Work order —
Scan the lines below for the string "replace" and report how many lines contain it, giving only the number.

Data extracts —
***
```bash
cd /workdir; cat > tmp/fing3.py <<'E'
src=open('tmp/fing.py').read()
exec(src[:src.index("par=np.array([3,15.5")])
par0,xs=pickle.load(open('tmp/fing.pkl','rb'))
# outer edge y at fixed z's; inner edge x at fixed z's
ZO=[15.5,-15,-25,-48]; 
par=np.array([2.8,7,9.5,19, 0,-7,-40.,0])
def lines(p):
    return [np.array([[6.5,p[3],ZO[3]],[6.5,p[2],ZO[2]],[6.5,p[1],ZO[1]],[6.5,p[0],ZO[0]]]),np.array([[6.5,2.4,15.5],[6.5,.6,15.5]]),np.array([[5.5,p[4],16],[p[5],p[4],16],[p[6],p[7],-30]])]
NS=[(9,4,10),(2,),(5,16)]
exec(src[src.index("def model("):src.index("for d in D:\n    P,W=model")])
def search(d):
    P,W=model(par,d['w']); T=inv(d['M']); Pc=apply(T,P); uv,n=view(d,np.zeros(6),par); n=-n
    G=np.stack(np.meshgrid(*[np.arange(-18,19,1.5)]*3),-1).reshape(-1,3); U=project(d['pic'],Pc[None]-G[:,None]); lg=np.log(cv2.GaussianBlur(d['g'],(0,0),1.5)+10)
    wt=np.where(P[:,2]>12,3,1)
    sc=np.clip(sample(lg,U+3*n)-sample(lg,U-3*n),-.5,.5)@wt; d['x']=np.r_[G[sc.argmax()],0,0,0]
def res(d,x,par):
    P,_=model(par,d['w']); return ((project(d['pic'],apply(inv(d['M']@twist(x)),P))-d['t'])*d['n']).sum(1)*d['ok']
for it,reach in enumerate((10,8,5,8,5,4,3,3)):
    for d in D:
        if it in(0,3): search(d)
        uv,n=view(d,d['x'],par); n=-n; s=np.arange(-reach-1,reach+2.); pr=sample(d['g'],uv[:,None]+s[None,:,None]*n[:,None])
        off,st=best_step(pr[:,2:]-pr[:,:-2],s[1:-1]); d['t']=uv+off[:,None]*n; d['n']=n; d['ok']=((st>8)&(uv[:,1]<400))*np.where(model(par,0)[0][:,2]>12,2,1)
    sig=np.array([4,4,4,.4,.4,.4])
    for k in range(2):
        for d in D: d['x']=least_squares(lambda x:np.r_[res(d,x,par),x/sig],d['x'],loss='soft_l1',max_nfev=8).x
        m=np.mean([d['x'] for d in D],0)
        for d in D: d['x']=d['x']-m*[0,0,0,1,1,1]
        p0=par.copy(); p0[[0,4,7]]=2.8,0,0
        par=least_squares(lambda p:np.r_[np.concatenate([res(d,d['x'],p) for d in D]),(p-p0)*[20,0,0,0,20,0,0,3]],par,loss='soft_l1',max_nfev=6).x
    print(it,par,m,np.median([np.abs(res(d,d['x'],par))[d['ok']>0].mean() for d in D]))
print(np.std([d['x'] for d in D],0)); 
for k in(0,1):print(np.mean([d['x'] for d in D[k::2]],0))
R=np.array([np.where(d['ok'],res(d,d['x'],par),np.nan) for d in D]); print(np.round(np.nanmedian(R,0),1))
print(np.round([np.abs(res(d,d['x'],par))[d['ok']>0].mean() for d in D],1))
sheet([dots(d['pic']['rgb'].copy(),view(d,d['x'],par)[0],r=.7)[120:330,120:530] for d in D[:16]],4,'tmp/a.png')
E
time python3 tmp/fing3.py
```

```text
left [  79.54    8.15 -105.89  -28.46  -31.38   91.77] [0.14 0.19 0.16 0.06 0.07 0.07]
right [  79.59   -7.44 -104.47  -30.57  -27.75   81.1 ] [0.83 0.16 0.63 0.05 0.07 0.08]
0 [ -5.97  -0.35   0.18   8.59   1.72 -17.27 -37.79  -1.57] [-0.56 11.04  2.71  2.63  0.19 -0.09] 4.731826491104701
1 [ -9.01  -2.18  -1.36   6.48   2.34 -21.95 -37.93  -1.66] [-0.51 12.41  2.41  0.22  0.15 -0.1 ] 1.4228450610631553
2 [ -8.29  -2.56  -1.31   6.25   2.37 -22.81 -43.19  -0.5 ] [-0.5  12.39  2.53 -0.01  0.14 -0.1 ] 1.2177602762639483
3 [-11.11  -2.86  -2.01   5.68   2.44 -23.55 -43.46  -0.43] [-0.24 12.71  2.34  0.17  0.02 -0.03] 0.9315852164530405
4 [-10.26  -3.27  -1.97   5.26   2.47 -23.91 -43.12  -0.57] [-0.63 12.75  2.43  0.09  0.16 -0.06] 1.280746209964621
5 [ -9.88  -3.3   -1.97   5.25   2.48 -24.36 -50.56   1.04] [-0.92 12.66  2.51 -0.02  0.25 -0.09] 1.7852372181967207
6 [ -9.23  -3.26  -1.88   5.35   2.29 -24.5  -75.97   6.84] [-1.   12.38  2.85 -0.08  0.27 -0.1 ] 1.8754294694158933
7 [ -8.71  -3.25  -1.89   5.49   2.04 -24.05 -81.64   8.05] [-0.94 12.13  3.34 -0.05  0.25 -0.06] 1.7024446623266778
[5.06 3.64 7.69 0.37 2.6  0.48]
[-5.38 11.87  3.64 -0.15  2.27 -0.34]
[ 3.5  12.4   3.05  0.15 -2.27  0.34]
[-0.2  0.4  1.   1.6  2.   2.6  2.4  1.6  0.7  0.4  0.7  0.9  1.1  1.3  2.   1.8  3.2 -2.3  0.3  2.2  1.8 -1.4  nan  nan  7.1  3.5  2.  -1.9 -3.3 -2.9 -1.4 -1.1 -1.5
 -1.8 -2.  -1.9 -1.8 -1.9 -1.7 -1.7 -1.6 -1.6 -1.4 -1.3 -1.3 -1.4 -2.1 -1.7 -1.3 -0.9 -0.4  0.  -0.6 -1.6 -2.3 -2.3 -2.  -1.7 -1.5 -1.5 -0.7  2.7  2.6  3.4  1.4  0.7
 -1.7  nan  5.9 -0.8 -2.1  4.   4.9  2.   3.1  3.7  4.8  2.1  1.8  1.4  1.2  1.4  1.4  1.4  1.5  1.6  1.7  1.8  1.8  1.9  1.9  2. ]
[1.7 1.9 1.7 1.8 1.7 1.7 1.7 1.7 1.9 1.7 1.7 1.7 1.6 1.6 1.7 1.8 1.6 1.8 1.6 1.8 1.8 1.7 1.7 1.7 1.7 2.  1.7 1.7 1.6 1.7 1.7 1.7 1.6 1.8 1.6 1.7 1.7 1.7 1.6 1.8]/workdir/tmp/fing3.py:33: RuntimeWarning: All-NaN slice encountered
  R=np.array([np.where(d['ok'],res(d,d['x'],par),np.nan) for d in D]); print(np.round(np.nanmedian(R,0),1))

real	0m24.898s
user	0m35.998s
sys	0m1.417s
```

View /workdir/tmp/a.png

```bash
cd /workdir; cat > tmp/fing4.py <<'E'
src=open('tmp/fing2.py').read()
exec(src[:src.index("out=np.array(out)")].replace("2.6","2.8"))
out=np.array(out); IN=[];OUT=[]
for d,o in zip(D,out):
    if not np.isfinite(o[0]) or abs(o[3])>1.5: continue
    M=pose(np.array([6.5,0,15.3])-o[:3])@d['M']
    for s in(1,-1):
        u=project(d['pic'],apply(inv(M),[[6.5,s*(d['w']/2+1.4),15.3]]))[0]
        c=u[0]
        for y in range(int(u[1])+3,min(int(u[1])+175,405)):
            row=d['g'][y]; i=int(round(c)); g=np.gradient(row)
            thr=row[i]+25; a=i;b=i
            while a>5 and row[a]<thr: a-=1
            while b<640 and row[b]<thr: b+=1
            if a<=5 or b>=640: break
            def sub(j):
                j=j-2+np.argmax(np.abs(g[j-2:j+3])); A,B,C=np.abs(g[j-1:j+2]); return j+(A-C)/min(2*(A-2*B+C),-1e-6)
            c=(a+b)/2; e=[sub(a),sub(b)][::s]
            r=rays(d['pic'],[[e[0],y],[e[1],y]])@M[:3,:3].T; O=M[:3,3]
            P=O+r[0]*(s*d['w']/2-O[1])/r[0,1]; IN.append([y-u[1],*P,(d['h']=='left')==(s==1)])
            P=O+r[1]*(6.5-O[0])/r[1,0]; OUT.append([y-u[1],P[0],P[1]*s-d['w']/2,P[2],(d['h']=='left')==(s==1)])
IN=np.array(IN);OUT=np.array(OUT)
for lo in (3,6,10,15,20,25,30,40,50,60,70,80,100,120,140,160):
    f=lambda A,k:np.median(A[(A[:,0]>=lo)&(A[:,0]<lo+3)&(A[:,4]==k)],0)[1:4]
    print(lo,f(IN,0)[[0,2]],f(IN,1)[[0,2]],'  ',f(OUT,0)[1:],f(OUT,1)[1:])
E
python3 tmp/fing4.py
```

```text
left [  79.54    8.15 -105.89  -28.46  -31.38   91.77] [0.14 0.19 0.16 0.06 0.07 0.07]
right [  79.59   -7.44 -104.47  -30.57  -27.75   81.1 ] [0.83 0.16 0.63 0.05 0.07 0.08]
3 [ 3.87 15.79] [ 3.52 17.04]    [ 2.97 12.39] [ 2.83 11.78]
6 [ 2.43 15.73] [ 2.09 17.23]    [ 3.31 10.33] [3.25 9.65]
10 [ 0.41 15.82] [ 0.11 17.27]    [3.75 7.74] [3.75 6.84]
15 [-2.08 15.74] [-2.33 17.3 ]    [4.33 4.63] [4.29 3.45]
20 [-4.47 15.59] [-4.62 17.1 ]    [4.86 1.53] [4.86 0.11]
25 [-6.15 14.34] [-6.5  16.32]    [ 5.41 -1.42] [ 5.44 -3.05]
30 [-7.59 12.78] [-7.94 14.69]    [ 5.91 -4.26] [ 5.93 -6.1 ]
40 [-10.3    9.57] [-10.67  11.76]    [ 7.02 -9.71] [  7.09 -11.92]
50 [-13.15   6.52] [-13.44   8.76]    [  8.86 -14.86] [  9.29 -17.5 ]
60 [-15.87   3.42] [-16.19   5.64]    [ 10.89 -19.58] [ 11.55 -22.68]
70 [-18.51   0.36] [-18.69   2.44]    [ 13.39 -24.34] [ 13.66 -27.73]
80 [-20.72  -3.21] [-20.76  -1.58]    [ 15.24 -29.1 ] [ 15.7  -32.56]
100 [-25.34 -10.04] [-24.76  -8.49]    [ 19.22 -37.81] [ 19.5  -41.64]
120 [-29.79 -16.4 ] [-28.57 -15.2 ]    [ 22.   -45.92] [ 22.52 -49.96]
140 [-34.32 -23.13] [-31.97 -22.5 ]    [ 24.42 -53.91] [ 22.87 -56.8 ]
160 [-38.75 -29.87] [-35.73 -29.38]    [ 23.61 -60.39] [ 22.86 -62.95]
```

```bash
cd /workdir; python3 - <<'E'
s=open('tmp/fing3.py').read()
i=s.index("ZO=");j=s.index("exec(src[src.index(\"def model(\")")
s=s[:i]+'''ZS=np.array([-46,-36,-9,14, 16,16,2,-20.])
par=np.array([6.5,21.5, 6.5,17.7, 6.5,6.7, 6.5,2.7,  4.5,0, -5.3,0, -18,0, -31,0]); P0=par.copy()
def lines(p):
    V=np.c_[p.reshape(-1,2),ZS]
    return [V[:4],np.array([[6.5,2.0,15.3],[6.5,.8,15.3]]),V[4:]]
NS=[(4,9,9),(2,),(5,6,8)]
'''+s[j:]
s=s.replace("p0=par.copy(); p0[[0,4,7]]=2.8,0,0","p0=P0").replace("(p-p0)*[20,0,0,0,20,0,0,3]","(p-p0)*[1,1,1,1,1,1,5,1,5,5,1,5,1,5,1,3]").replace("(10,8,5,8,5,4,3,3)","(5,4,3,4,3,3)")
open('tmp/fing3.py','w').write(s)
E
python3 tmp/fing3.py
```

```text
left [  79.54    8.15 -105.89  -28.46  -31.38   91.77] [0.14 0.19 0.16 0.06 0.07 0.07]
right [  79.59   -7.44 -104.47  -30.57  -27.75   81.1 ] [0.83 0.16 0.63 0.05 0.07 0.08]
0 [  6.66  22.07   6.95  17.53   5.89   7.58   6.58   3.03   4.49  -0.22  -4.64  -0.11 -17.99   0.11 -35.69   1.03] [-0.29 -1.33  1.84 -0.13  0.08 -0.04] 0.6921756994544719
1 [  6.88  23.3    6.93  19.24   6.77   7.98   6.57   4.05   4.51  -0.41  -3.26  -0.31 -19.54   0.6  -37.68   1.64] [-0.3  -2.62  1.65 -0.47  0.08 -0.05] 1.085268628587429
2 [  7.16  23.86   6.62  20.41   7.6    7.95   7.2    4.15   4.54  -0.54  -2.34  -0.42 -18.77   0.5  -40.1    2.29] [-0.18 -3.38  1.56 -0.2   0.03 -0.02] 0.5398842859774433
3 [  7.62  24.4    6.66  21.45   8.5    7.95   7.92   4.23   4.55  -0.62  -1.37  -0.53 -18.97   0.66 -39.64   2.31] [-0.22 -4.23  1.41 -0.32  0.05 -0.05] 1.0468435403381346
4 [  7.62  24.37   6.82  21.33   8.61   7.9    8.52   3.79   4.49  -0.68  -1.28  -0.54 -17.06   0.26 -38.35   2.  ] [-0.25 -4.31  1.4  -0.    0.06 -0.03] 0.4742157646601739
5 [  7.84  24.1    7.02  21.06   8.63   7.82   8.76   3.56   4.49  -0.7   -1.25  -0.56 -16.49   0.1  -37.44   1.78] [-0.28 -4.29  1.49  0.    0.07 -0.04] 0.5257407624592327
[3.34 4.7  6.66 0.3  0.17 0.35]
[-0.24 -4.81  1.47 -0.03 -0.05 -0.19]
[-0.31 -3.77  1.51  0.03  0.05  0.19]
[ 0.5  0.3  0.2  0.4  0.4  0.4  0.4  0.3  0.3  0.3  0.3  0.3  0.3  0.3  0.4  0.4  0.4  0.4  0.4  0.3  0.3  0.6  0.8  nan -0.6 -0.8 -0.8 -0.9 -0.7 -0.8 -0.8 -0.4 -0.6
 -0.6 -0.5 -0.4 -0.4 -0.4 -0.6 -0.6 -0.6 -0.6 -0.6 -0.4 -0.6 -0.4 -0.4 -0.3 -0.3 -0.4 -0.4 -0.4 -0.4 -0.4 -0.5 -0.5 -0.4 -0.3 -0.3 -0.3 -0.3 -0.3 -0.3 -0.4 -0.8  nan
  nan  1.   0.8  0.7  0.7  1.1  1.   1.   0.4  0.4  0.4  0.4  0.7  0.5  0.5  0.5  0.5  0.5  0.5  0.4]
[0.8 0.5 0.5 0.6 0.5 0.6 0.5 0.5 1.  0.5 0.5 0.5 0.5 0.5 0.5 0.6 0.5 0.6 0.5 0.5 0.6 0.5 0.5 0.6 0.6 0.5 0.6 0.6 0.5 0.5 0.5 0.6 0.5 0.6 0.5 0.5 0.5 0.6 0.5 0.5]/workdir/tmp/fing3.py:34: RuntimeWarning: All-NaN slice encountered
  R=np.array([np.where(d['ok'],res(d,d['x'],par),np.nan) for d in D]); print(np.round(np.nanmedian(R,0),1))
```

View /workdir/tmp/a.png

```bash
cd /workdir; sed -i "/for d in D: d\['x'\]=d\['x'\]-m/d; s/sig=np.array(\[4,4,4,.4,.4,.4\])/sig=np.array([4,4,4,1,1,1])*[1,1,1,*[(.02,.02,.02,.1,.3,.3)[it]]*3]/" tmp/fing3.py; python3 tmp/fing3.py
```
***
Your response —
2